Joining an Office? Get Ready for Battle.

Breaking News: Humans still haven’t figured out how to get along, and in some offices, not even close. Here we look at five of the most annoying office pet peeves and how you can try to survive them.


1. The Battle for the Speakers



Omar likes hardcore gangster rap, Sarah likes old school rock, Youssef likes east African music and Dina likes Gregorian monk chants. None of them are willing to listen to anything else. Co-existence in this specific office is a tall order.

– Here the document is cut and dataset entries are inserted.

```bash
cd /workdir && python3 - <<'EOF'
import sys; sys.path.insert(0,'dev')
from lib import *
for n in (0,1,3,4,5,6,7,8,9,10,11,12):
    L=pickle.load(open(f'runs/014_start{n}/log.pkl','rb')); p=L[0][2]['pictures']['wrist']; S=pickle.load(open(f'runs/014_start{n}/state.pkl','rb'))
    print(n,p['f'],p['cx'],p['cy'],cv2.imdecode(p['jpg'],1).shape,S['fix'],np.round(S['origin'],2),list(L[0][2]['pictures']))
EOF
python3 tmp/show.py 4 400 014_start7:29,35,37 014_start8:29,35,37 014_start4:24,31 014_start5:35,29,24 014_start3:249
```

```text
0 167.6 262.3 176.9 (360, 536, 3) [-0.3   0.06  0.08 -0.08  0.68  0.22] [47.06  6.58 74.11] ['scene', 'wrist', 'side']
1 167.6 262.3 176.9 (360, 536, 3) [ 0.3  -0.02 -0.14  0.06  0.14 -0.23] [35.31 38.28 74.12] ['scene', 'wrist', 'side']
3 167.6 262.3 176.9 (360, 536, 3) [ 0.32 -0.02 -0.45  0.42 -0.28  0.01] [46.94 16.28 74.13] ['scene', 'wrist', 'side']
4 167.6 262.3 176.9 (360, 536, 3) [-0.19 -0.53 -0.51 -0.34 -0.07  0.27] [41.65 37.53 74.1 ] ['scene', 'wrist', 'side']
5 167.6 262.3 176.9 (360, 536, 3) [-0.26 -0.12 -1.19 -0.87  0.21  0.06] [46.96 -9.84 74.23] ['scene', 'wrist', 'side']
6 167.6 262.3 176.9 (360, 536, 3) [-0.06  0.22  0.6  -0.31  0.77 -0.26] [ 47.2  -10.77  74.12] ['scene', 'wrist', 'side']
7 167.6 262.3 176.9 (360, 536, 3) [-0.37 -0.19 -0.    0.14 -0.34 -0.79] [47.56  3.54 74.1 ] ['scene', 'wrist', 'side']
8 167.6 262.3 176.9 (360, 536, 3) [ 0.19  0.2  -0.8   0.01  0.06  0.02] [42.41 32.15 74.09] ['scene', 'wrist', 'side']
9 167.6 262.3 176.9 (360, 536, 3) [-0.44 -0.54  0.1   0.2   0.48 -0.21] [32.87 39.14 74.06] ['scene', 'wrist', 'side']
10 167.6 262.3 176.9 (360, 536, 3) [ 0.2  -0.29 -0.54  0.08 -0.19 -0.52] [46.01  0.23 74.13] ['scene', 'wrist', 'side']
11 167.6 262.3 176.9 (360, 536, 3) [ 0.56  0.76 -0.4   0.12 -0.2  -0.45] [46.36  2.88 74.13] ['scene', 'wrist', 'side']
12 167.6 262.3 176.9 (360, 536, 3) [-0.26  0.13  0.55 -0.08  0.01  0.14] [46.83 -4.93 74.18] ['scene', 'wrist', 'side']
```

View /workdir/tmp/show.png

We suggest taking turns on the speakers, but honestly- when does that actually work? Unless there’s a stopwatch going off every 10 minutes to mark a rotation; someone will feel like they’re not getting enough DJ time and will attempt a revolt. Ultimately, the best way is for everyone to get their own headphones.

2. Funky Smelling Lunches




Eggs and tuna are very yummy and full of protein. Garlic is a fantastic source of manganese and Vitamin b6. We just don’t think the office is the best time to catch up on your nutritional quotas. Also, Sally can smell that “beid and basterma” sandwich all the way from across the room and she doesn’t look too thrilled. The fact that it’s from Zooba doesn’t make it less smelly.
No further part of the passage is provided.